Sería socorrido empezar diciendo que fuimos muy amigos o era tan bueno, socorrido y falso. D. Pedro se ganó su don a base de amabilidad con los alumnos del conservatorio y los críos que íbamos por libre a examinarnos en la calle Dos de Mayo y luego al edificio cercano al hospital clínico, jugándonos el curso a una carta. Había otros dones: D. Jaime Catalá, el profesor de guitarra (y ahora mi vecino), D. Benigno Prego, y otro D. Pedro, Zuloaga, el pianista que hacía dúo con Frechilla, que quizá lo era a secas por su carácter ganso.
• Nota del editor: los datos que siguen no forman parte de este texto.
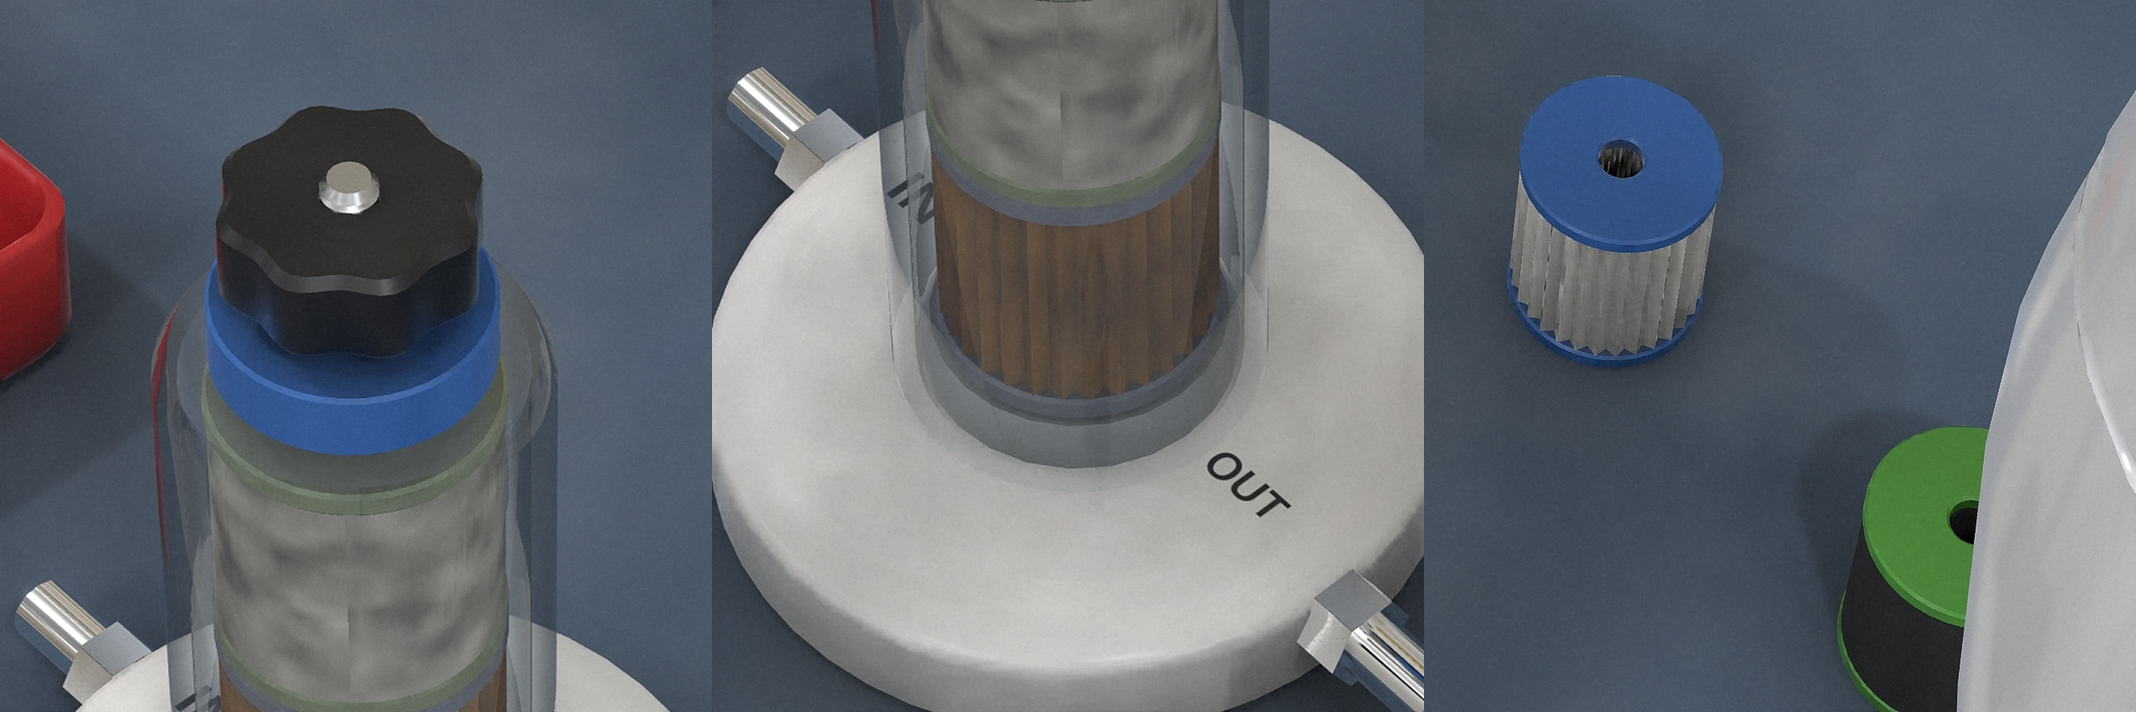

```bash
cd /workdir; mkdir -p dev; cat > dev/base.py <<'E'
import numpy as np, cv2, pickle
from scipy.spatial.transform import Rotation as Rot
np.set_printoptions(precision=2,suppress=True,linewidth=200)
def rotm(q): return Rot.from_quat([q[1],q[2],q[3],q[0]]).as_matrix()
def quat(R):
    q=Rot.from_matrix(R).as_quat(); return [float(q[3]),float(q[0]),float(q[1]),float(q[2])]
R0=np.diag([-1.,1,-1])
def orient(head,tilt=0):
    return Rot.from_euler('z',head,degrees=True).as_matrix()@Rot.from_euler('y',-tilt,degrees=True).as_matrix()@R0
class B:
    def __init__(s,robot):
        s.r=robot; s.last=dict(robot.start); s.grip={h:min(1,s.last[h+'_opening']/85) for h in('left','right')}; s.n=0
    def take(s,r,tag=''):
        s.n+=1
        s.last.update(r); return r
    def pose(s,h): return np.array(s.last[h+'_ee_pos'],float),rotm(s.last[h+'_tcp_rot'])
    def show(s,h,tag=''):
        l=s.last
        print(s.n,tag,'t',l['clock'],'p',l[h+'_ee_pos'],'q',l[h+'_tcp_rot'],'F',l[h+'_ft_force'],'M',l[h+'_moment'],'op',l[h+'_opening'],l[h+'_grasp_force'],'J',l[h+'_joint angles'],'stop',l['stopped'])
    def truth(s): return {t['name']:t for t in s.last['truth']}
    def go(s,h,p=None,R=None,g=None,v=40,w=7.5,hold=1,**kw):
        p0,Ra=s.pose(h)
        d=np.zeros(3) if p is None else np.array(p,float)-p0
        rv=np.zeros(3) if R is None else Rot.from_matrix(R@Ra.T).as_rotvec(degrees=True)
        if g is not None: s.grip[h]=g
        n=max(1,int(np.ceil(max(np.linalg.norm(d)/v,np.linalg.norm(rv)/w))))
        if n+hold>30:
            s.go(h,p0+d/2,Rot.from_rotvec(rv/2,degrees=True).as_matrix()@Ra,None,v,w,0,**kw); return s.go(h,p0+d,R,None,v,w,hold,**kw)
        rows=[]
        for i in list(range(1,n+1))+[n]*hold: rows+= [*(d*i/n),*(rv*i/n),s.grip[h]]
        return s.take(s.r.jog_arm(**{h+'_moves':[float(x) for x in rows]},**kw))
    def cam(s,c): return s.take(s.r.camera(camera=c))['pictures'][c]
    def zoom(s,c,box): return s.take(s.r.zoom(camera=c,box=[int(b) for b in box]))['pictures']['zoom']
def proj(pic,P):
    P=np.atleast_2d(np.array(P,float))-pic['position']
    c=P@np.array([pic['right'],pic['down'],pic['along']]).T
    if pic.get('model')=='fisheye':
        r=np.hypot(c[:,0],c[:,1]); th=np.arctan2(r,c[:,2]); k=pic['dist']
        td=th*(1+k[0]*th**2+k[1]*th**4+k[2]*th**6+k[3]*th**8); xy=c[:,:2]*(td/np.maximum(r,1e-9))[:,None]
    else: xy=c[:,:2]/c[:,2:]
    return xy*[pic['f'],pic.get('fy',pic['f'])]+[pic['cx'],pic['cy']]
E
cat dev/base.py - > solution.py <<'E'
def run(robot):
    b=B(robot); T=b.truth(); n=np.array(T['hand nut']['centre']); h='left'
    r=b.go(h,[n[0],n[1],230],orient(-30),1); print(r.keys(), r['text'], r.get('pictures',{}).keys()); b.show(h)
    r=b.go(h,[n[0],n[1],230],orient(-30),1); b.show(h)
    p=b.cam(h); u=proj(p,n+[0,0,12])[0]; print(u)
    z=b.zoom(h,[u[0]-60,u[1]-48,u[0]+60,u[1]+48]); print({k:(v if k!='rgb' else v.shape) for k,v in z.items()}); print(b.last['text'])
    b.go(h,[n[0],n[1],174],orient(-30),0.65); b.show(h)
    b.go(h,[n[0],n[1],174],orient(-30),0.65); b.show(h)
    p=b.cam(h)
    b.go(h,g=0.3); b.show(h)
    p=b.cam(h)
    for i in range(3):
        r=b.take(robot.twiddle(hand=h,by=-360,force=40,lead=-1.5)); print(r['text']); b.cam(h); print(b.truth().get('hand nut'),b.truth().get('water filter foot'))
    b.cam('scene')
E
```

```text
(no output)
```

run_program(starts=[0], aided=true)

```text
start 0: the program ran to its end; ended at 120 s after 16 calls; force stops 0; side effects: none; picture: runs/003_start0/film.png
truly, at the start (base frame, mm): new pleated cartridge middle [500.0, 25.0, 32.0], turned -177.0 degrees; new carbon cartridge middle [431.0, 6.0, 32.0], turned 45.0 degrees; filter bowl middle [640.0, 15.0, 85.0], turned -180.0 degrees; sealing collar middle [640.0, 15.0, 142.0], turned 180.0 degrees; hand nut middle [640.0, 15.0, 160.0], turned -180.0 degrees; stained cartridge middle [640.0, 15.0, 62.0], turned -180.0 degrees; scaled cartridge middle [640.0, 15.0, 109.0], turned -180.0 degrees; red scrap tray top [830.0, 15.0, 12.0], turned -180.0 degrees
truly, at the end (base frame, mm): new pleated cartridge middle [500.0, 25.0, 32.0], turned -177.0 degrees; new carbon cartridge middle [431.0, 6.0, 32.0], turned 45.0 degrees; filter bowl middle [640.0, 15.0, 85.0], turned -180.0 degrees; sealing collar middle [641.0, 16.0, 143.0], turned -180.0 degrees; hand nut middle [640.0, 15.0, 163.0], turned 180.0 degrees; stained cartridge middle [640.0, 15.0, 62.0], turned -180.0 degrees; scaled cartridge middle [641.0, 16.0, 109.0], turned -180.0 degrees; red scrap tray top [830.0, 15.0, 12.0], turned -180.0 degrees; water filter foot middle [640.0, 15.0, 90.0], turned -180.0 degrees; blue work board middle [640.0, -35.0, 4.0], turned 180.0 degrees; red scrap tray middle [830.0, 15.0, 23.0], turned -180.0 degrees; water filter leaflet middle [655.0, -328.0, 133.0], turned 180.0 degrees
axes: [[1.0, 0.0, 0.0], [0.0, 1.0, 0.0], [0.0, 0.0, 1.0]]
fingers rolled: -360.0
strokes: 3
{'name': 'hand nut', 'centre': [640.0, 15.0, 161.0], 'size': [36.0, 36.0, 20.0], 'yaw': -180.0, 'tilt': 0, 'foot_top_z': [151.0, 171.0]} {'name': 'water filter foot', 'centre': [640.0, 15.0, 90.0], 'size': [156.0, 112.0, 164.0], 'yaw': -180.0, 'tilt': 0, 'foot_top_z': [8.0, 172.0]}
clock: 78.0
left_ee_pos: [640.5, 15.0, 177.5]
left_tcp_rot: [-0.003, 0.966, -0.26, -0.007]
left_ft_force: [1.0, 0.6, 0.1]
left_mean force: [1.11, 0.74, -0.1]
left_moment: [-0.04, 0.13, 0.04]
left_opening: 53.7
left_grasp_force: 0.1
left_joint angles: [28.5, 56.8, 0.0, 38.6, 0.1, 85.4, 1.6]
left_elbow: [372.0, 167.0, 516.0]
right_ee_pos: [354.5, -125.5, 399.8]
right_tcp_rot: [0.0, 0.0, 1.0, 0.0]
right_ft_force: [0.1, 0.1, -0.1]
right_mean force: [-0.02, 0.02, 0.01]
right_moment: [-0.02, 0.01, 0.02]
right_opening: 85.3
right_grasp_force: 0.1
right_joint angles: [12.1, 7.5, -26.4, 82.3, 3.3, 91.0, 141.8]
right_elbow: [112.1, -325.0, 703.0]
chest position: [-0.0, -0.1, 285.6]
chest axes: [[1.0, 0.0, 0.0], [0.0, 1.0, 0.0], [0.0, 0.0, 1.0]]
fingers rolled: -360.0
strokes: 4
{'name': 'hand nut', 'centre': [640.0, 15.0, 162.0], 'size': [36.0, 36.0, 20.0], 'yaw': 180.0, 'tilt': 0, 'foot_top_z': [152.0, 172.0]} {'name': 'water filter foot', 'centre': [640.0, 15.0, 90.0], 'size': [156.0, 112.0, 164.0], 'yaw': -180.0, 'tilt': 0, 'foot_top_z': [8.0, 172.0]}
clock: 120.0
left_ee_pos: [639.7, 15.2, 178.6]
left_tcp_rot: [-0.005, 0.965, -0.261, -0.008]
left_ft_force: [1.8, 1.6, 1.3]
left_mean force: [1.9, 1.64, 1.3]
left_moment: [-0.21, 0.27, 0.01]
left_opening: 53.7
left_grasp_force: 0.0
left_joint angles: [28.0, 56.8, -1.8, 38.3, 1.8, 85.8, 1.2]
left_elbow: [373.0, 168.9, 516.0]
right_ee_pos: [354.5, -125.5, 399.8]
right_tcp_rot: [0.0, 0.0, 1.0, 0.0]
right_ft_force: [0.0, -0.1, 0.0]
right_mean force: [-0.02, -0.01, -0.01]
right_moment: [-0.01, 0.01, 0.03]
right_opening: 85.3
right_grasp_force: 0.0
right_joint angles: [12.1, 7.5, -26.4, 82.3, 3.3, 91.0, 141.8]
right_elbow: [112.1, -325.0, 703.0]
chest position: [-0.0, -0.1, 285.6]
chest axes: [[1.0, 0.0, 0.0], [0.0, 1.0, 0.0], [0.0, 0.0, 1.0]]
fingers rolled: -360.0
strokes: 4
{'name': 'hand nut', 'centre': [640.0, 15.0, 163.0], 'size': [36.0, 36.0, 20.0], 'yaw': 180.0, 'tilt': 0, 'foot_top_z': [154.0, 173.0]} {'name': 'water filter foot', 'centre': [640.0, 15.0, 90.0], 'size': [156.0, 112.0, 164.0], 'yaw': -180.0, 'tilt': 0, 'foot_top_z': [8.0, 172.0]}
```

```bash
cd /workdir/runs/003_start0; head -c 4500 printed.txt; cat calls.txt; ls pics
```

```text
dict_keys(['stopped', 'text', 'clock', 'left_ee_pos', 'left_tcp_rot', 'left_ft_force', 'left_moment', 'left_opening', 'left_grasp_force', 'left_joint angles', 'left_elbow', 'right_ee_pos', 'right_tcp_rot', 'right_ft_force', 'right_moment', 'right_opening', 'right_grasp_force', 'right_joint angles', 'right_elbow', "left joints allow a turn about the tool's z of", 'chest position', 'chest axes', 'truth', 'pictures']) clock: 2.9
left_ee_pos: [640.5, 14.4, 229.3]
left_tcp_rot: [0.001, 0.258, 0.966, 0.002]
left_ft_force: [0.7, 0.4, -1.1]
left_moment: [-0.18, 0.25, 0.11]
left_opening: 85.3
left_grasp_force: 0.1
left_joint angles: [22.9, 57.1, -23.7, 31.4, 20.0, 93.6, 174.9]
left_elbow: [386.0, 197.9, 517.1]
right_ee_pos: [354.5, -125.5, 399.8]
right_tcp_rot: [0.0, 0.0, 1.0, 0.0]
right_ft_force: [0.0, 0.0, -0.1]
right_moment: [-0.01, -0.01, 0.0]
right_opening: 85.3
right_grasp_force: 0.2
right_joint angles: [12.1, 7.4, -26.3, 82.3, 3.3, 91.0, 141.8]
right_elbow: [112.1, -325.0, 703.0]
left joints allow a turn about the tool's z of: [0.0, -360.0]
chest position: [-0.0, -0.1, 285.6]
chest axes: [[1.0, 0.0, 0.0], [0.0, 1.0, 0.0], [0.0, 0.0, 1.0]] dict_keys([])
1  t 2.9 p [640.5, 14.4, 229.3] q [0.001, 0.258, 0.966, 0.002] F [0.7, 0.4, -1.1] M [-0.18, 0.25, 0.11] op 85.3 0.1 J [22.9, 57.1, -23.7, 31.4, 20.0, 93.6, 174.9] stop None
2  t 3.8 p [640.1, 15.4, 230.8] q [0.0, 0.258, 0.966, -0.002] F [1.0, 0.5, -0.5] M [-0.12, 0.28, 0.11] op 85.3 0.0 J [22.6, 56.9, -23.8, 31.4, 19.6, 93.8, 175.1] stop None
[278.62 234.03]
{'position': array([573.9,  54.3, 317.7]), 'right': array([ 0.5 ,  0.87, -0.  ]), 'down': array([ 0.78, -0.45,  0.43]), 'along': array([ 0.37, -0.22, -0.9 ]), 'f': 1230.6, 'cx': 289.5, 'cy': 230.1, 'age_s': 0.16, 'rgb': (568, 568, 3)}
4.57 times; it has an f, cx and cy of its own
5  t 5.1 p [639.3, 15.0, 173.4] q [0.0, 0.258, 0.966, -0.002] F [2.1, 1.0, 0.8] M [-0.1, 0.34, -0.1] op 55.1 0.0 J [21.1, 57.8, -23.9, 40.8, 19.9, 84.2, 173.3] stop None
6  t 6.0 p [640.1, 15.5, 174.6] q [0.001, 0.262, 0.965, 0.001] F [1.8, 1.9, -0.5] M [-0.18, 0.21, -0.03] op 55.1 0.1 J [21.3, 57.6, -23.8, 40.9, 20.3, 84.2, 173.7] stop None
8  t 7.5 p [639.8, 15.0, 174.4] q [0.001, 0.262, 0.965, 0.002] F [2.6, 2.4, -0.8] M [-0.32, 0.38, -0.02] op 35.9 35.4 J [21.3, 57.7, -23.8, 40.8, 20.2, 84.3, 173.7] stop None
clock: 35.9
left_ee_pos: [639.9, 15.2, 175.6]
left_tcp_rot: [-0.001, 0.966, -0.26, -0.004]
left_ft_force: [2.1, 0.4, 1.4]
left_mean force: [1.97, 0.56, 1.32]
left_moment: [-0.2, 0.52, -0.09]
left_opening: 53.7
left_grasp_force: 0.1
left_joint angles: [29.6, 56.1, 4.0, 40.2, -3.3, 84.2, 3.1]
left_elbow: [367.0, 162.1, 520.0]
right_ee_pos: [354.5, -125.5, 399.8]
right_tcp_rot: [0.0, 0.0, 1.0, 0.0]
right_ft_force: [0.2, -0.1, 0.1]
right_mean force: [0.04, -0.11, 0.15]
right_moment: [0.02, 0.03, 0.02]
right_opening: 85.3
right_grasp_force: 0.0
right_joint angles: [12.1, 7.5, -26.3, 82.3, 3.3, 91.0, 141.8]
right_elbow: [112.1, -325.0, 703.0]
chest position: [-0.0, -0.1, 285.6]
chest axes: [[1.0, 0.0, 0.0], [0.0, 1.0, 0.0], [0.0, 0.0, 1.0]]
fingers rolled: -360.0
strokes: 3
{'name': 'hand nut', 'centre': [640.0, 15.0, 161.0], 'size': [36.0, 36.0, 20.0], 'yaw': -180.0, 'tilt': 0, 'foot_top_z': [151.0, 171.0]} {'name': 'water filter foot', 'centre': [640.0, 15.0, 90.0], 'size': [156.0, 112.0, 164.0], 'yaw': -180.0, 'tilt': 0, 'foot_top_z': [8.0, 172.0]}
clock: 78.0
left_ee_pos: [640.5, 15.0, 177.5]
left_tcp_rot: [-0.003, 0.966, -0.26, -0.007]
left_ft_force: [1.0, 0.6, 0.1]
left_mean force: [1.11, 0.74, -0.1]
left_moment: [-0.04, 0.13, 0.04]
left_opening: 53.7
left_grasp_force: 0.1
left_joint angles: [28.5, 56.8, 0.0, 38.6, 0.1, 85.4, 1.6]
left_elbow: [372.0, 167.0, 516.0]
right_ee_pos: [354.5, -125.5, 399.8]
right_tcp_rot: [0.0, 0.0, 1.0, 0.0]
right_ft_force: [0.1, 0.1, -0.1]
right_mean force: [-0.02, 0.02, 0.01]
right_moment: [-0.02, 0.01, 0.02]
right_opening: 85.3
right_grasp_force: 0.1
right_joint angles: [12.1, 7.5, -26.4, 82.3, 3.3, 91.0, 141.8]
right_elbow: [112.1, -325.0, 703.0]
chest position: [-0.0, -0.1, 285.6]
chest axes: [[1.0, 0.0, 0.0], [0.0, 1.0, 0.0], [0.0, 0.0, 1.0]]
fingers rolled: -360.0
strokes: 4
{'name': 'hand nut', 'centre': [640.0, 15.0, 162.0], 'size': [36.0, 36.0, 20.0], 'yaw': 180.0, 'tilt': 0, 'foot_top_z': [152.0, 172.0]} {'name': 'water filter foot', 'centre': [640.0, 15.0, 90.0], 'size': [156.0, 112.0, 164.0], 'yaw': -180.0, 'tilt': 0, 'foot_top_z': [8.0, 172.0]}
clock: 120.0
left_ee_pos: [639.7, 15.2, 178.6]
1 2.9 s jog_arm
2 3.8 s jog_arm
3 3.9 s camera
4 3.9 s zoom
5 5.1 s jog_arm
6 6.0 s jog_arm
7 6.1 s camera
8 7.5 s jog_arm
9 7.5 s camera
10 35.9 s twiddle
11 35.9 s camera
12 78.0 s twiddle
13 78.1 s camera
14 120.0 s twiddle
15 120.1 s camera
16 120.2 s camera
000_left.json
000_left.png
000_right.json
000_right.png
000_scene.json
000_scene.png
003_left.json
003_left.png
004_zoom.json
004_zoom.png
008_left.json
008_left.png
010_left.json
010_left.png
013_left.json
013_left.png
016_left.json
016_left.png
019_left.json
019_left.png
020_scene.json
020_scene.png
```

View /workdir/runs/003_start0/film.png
También estaban la Porres, la Guerras (consulten el DRAE quienes/quienas crean que el artículo femenino singular implica desprecio, nada más lejos) y otras mujeres, sin olvidar a Pepita, la bedel cuando no había bedelas, que nos acomodaba en las aulas en las que era difícil acomodarse y nos devolvía como pastora de corderos si osábamos estirar las piernas en los pasillos buscando el cobijo y últimas instrucciones de nuestra profesora.
Aunque Aizpurúa (sé que en euskara —a propósito lo escribo— no hay tildes, pero en Valladolid le castellanizamos el apellido) podía examinarte de cualquier asignatura, siempre presidía los tribunales de Conjunto Coral, cosa que recordaba nada más sentarte, con su media voz de cura de incógnito:
—Esto no es solfeo: esto es coral.
Acto seguido nos adoctrinaba sobre cómo coger la partitura para mirarla y poderle mirar al tiempo. Jamás ponía mala cara ante una equivocación y nunca tenía reparos en decir da capo, por favor.
Yo nací cantarín pero poco estudioso. Mis dos sobresalientes en coral vinieron más por mi contribución al cuarteto como contralto que por mis conocimientos de la teoría. Ya se había encargado Cantalapiedra, D. Luis, de hacerme perder el miedo en el coro del colegio. Más por intuición que por sapiencia, el Morito pititón y otras obras con arreglos del propio Aizpurúa sonaron afinadas. Pese a mis lapsus sobre autores, me dio la máxima nota. La de segundo supuso además el premio de una guitarra que me había apostado con mi padre en una tarde aburrida de pesca en las ventas de Geria. Me sugirió que estudiase canto, cosa que no hice y aún me arrepiento.
Una tarde, Cantalapiedra nos llevó a Eduardo, Nacho, March y a mí, cantores del coro colegial, —del que salieron varias generaciones de músicos gracias a su paciencia ilimitada, larga sería la lista, aunque recuerdo a Nacho Castro, Francisco Lara, Nacho Martín, Eduardo del Campo, Mario Garrote, Alfonso Gato, Toño Campomanes, David de la Plaza, Nacho Zamora, y otros que prefirieron convertirse en cirujanos, ingenieros o arquitectos, sin contar, porque no me da la gana, a alguno que ni es músico ni lo será por más años que viva dándole a la batuta o al piano— a un ensayo de Frechilla y Zuloaga en casa del primero. Nos recibieron adelantando el programa, con el remate de una obra contemporánea para no todos los públicos. A punto de atacar la última obra, que prometía forzar nuestros oídos, sonó el timbre. Entró Aizpurúa y se sentó:
—En atención a D. Pedro— anunció Frechilla, ceremonioso —interpretaremos 2FZ.
2FZ era una obra moderna, muy moderna, dieciséis compases de golpes en el centro del piano (puede que un múltiplo) y otros tantos en los extremos, que Aizpurúa había compuesto para sus amigos y compañeros del conservatorio, Frechilla y Zuloaga. Su director-compositor-amigo asistió al ensayo sin pestañear. Antes de irse charló con nosotros, nos invitó a perseverar en el estudio de la música y se fue dando las gracias a F y Z. Tras otra charla informal de despedida, en la que alabaron la humanidad de su director, así como su visión de adelantado, D. Pedro y D. Miguel nos acompañaron a la puerta. Justo antes de cerrar, llegó el estrambote:
—Os habéis librado de la obra de Fulano de Tal (no recuerdo quién pero me viene Poulenc)— dijo Zuloaga.
—Pero la de Aizpurúa— apostilló Frechilla —no es moco de pavo.